So far, we’ve relied on the built-in @simd macro to apply SIMD instructions. This approach, nonetheless, exhibits several limitations. First, @simd acts as a suggestion rather than a strict command: it hints to the compiler that SIMD optimizations might improve performance, but ultimately the implementation decision is up to the compiler's discretion. Second, @simd prioritizes code safety over speed, restricting access to advanced SIMD features to avoid unintended bugs. Third, its application is limited to for-loops.

To overcome these shortcomings, we introduce the @turbo macro from the LoopVectorization package. Unlike @simd, the @turbo macro enforces SIMD optimizations, guaranteeing that vectorized instructions are actually applied. It also performs more aggressive optimizations than @simd, shifting the responsibility for correctness and safety onto the user. Finally, @turbo extends beyond for-loops, also supporting broadcasting operations. Finally, @turbo integrates with the SLEEFPirates package. This provides SIMD-accelerated implementations of common mathematical functions such as logarithms, exponentials, powers, and trigonometric operations.

Caveats About Improper Use of @turbo

In contrast to @simd, applying @turbo requires extra caution, as its misapplication can lead to incorrect results. The risk stems from the additional assumptions that @turbo makes to enable more aggressive optimization. In particular:

  • No bound checking: @turbo omits index bound checks, potentially leading to out-of-bounds memory access.

  • Iteration order invariance: @turbo assumes the outcome doesn't depend on the order of iteration, with the sole exception of reduction operations.
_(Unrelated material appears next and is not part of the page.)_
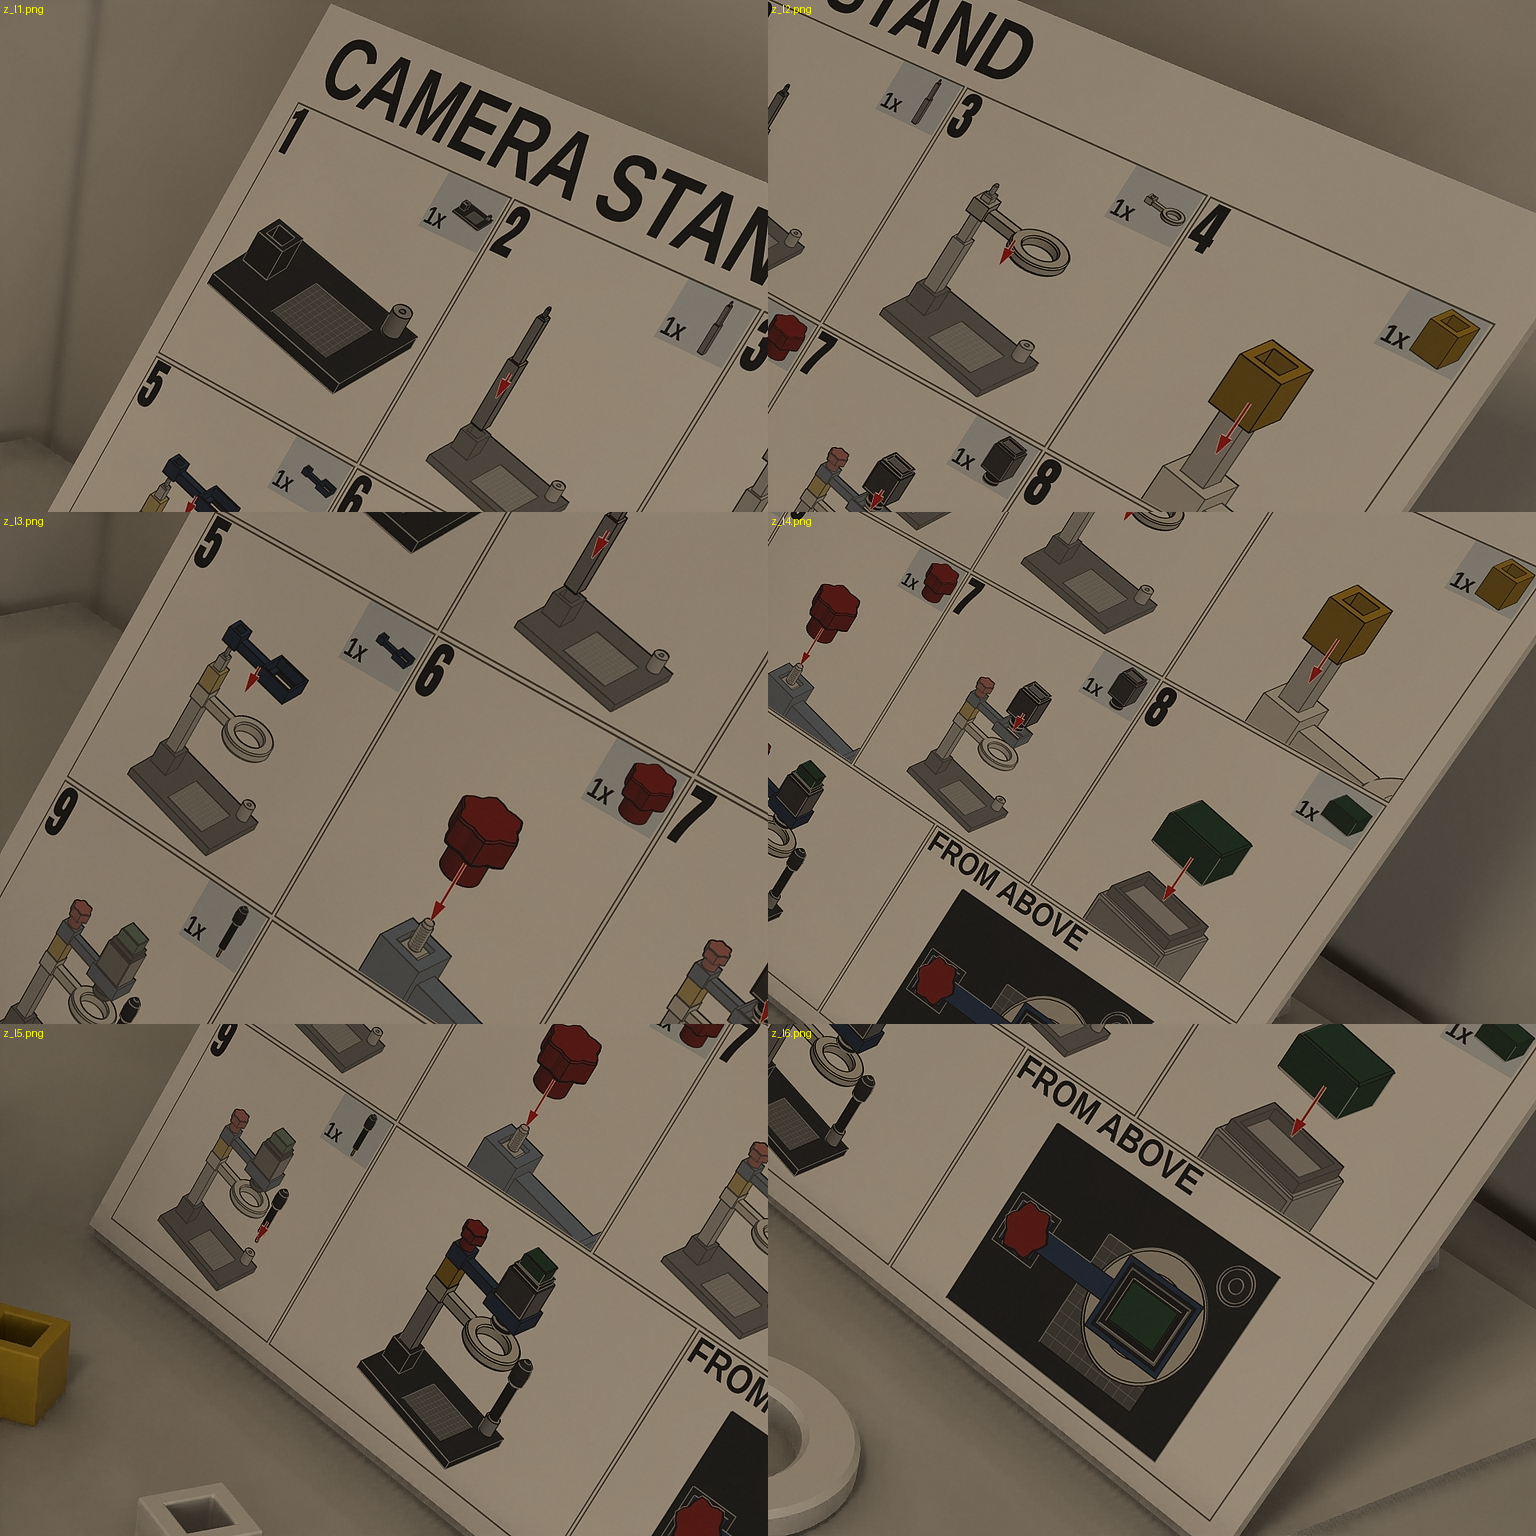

The second assumption is particularly relevant for floating-point arithmetic, where non-associativity can cause results to vary with iteration order. Integer operations, by contrast, are unaffected. The following example demonstrates this issue: because each iteration depends on the outcome of the previous one, applying @turbo produces incorrect results.

 

x = [0.1, 0.2, 0.3]

function foo!(x)
    for i in 2:length(x)
        x[i] = x[i-1] + x[i]
    end
end
Output in REPL
julia>
foo!(x)

julia>
x 
3-element Vector{Float64}:
 0.1
 0.3
 0.6
x = [0.1, 0.2, 0.3]

function foo!(x)
    @inbounds @simd for i in 2:length(x)
        x[i] = x[i-1] + x[i]
    end
end
Output in REPL
julia>
foo!(x)

julia>
x 
3-element Vector{Float64}:
 0.1
 0.3
 0.6
x = [0.1, 0.2, 0.3]

function foo!(x)
    @turbo for i in 2:length(x)
        x[i] = x[i-1] + x[i]
    end
end
Output in REPL
julia>
foo!(x)

julia>
x 
3-element Vector{Float64}:
 0.1
 0.3
 0.5

Considering that @turbo isn't suitable for all operations, we next present cases where the macro can be safely applied.

Safe Applications of @turbo

There are two safe applications of @turbo that cover a wide range of cases. The first applies when iterations are completely independent, making execution order irrelevant for the final outcome.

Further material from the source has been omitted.